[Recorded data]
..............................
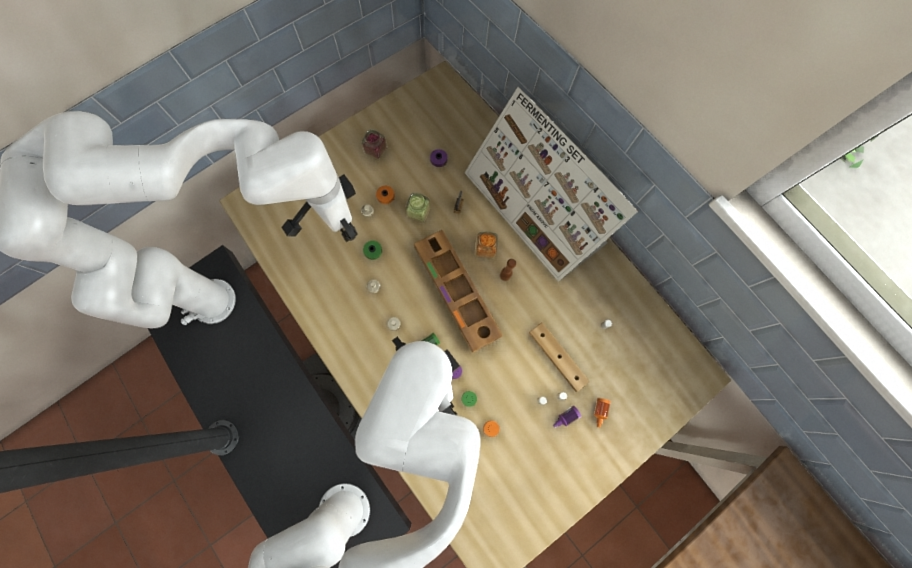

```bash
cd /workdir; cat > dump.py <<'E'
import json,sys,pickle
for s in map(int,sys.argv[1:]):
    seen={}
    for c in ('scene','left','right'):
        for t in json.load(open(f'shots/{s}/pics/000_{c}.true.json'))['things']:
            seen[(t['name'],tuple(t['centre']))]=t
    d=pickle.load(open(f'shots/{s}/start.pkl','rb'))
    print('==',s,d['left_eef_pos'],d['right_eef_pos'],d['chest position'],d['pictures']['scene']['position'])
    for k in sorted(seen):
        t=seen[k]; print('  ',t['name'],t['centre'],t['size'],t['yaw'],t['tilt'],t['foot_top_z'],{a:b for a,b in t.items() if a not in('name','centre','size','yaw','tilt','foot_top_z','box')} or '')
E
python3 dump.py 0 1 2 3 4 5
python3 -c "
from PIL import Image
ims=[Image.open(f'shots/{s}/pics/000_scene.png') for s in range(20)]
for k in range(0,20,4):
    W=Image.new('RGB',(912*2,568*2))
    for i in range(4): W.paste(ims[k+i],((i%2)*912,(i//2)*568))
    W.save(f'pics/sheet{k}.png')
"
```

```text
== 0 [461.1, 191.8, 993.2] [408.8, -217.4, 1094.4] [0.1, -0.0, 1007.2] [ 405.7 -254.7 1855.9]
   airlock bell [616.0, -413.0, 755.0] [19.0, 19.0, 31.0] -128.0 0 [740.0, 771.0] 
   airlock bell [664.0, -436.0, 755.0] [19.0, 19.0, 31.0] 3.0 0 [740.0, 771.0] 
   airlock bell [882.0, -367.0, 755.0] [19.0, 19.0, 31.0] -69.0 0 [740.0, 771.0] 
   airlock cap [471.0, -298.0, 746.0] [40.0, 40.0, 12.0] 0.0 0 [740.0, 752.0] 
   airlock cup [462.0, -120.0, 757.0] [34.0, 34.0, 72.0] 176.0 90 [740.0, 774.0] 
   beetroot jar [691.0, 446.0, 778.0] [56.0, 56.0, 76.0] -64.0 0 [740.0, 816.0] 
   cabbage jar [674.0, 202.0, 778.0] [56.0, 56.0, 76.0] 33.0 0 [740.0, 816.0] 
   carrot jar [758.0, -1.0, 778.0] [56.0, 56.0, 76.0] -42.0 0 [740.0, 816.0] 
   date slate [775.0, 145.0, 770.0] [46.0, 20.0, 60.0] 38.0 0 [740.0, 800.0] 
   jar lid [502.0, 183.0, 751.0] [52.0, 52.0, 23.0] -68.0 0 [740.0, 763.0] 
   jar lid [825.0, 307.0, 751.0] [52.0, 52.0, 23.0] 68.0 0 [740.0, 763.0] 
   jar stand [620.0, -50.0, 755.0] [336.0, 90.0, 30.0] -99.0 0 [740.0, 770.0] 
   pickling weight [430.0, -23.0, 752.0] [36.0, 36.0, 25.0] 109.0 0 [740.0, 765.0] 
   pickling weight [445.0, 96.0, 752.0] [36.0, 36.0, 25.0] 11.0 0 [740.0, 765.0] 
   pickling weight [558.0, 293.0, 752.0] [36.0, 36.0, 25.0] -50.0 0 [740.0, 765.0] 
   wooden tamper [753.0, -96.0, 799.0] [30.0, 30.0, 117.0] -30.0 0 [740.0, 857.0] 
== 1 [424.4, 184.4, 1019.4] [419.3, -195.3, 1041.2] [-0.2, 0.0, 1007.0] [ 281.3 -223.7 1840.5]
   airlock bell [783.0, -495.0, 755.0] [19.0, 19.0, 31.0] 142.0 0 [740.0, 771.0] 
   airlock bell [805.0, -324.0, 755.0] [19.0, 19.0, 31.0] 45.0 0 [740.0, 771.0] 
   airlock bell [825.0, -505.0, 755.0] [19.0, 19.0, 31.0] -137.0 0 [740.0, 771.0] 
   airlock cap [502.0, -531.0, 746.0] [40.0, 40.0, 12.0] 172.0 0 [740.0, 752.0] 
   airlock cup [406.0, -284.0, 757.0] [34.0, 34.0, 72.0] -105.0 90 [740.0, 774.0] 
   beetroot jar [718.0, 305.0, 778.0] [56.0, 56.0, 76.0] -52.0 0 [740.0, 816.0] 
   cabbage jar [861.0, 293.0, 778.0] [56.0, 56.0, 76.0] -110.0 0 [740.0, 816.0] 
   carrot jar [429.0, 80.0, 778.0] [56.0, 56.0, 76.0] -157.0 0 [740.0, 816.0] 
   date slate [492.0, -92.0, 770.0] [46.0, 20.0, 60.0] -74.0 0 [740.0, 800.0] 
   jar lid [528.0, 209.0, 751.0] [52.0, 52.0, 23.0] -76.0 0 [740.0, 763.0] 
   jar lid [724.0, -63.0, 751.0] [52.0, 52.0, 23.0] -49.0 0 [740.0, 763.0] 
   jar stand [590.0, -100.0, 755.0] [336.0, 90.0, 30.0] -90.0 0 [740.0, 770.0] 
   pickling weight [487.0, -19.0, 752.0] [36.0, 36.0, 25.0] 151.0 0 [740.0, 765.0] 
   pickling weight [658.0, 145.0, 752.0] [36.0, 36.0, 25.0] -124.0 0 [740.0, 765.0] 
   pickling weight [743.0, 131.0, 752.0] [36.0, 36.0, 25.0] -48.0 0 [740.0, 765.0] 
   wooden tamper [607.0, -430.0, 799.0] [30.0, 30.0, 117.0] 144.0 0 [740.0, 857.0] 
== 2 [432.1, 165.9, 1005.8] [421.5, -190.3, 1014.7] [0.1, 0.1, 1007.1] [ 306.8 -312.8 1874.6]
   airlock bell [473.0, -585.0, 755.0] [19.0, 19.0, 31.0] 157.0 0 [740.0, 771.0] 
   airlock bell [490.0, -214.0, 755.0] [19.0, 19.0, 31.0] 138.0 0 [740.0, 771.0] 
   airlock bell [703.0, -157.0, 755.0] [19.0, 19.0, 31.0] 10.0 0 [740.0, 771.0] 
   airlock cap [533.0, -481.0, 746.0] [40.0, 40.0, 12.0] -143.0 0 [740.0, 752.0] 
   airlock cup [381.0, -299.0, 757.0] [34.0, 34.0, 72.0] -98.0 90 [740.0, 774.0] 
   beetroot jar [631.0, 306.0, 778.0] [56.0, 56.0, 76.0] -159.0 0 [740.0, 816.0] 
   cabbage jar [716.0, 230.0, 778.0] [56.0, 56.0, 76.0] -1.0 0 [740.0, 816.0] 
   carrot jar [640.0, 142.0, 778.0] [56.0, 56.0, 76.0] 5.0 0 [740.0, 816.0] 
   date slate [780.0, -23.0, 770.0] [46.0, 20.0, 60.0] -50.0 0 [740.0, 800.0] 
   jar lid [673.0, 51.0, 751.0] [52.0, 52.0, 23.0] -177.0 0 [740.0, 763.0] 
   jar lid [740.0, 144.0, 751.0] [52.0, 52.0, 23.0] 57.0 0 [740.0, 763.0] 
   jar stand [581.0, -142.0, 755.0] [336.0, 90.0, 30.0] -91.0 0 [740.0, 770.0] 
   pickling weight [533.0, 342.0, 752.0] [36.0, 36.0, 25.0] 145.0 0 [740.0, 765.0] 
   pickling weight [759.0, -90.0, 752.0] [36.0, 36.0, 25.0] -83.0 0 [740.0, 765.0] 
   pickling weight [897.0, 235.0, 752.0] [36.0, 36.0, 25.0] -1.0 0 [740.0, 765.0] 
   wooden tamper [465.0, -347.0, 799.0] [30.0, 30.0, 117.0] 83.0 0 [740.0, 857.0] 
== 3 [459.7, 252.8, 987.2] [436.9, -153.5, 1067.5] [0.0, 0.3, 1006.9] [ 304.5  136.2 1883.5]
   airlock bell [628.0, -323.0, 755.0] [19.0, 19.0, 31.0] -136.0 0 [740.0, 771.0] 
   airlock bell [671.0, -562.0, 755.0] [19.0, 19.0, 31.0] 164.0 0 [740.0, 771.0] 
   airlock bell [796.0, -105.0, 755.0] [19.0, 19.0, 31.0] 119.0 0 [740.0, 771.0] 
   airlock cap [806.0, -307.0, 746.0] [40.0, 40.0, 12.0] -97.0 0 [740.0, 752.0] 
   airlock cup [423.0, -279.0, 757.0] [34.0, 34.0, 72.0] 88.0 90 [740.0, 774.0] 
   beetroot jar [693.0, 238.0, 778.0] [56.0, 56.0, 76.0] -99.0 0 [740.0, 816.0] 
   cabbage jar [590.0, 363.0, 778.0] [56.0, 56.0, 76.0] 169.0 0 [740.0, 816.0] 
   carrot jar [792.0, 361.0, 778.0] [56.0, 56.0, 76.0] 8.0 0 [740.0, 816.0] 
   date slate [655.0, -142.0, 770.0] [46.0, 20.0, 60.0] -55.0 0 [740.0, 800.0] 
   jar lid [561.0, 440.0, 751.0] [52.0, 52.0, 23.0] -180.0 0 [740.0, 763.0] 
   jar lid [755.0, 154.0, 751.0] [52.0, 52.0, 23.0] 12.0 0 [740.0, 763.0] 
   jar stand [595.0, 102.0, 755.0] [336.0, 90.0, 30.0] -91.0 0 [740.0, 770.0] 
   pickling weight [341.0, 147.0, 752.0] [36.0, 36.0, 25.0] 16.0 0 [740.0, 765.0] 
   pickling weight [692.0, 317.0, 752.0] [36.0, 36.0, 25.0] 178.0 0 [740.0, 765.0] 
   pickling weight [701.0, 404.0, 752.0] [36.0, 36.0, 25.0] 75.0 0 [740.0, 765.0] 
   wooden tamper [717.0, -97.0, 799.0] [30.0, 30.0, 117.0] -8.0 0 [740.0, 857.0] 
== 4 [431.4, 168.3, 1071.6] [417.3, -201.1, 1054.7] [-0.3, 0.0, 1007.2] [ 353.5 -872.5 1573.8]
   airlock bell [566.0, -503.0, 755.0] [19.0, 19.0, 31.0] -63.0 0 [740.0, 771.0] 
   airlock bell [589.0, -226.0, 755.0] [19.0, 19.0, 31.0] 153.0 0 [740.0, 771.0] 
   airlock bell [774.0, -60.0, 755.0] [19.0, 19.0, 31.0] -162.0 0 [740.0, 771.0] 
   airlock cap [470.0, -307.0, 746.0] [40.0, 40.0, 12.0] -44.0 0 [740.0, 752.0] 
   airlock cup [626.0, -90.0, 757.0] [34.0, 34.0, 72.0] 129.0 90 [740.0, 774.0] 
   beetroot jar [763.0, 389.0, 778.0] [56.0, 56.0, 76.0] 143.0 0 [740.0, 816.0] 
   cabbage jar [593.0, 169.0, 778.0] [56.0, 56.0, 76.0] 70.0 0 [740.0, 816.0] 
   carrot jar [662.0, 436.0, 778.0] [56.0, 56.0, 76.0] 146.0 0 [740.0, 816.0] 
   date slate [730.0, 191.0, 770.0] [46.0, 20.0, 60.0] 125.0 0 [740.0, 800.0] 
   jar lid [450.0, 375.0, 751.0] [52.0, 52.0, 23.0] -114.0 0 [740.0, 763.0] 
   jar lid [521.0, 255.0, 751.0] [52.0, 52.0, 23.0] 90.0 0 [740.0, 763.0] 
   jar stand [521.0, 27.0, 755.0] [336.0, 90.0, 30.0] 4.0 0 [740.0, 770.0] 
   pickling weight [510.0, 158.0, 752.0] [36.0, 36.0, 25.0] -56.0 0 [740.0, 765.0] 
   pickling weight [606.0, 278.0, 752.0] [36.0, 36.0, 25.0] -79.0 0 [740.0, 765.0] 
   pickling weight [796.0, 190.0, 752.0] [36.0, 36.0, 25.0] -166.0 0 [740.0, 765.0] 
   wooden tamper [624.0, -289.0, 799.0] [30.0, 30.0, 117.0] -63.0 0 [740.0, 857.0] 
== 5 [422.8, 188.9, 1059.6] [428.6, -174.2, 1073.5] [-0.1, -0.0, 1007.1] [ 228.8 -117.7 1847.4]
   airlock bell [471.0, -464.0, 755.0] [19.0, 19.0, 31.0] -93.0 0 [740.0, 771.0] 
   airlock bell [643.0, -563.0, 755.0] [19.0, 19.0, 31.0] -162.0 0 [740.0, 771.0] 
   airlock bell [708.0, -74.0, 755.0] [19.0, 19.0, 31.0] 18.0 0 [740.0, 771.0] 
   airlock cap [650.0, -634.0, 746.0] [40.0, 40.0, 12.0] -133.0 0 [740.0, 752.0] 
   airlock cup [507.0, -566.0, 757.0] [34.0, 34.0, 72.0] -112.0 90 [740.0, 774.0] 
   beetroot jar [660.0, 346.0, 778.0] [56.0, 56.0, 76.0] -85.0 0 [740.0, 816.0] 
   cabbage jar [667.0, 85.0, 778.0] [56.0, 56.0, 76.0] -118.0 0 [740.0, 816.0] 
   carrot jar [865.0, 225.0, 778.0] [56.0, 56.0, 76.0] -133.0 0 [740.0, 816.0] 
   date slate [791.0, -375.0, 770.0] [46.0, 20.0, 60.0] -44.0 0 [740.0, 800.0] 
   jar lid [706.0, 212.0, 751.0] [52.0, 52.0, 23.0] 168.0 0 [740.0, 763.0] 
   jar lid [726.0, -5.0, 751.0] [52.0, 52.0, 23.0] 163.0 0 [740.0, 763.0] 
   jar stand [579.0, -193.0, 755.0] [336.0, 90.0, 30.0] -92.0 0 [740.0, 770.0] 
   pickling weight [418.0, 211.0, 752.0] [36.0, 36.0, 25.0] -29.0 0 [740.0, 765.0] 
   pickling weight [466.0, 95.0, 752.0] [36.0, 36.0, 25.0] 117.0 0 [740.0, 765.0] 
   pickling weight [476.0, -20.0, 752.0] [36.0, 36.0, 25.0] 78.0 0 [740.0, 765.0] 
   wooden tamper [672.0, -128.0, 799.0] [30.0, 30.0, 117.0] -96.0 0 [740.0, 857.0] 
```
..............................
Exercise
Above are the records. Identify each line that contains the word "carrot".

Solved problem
   carrot jar [758.0, -1.0, 778.0] [56.0, 56.0, 76.0] -42.0 0 [740.0, 816.0] 
   carrot jar [429.0, 80.0, 778.0] [56.0, 56.0, 76.0] -157.0 0 [740.0, 816.0] 
   carrot jar [640.0, 142.0, 778.0] [56.0, 56.0, 76.0] 5.0 0 [740.0, 816.0] 
   carrot jar [792.0, 361.0, 778.0] [56.0, 56.0, 76.0] 8.0 0 [740.0, 816.0] 
   carrot jar [662.0, 436.0, 778.0] [56.0, 56.0, 76.0] 146.0 0 [740.0, 816.0] 
   carrot jar [865.0, 225.0, 778.0] [56.0, 56.0, 76.0] -133.0 0 [740.0, 816.0] 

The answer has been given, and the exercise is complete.